Genetic analysis for G. duodenalis showed that assemblage E was the most prevalent genotype detected in cows, sheep and goats. Thus, assemblage E was detected in four faecal samples from cows, in 11 faecal samples from sheep and in one goat faecal sample. This genotype is common in domestic ruminants, and there are no epidemiological or genetic data that support the zoonotic potential of this assemblage (Becher et al. 2004; Fayer et al. 2004; Hunter and Thompson, 2005; Trout et al. 2005). The present results are consistent with those of Ryan et al. (2005), who suggested that sheep may not be an important zoonotic reservoir for G. duodenalis, and those of Langkjaer et al. (2007) who concluded that cows are only infected by isolates of the livestock group, assemblage E. Other studies of cattle in Australia and North America have also indicated a minimal risk to public health related to the prevalence of G. duodenalis in livestock (O’Handley et al. 2000; Hoar et al. 2001).

However, it is reported that domestic ruminants are susceptible to infection by zoonotic genotypes of G. duodenalis and that assemblage A is the most commonly reported zoonotic genotype (Thompson et al. 2000). Moreover, it has been suggested that the patent periods may differ for genotype A (zoonotic) and genotype E (non-zoonotic; Trout et al. 2005). Interestingly, in the present study, only one isolate of G. duodenalis assemblage B (zoonotic genotype) was detected in a sheep faecal sample. Because of the small number of animals sampled, it is not clear whether the results represent differences in the geographical distribution of assemblage A, and further studies are required to confirm this hypothesis. Similar studies have been carried out in northern Portugal, which borders with Galicia (the combined area represents a large area of animal production and is denominated the “Galicia–Northern Portugal Euroregion”) and have shown that the prevalent G. duodenalis genotype in livestock in the area were assemblages E, A and B (Mendonça, unpublished data). The results of the present study appear to suggest that healthy adult domestic ruminants may not be an important zoonotic reservoir of G. duodenalis, although these animals may harbour some G. duodenalis assemblages that are infective to humans. Nevertheless, the variation in the gene assemblages inhibits our ability to estimate the risk of these animals as a reservoir of G. duodenalis with the potential to infect humans.

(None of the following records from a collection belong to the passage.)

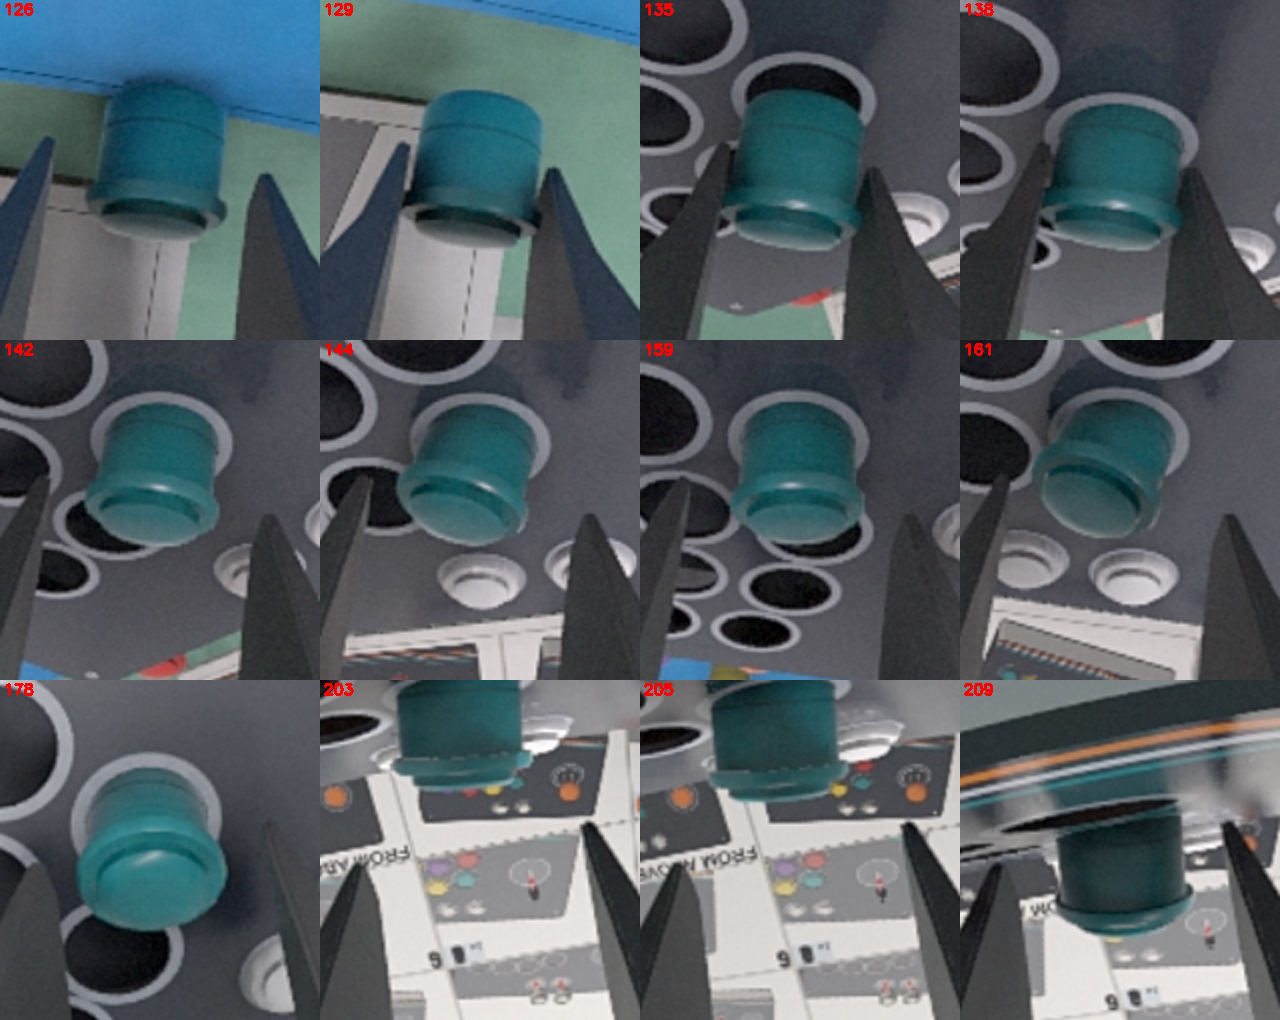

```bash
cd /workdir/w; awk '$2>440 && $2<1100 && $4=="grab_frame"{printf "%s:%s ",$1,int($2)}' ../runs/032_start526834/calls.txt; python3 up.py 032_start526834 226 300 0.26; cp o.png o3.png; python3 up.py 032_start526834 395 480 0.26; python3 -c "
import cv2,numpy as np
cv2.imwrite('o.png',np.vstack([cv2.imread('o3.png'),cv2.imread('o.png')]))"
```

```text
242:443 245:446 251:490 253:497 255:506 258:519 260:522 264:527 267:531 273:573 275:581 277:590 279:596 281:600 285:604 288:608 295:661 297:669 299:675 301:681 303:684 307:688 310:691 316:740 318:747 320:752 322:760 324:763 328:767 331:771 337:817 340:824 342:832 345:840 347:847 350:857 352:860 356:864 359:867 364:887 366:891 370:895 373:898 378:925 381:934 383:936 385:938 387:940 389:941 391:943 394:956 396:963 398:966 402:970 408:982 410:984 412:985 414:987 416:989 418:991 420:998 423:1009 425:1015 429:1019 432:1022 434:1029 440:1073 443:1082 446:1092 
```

The results of the current study show a low but widespread prevalence of C. parvum and G. duodenalis in healthy adult domestic ruminants. The genotyping information suggests that cows are a potential source of environmental contamination by C. parvum. The G. duodenalis harboured by these animals principally infect other domestic ruminants and wild animals, although humans can also become infected by exposure to infected sheep.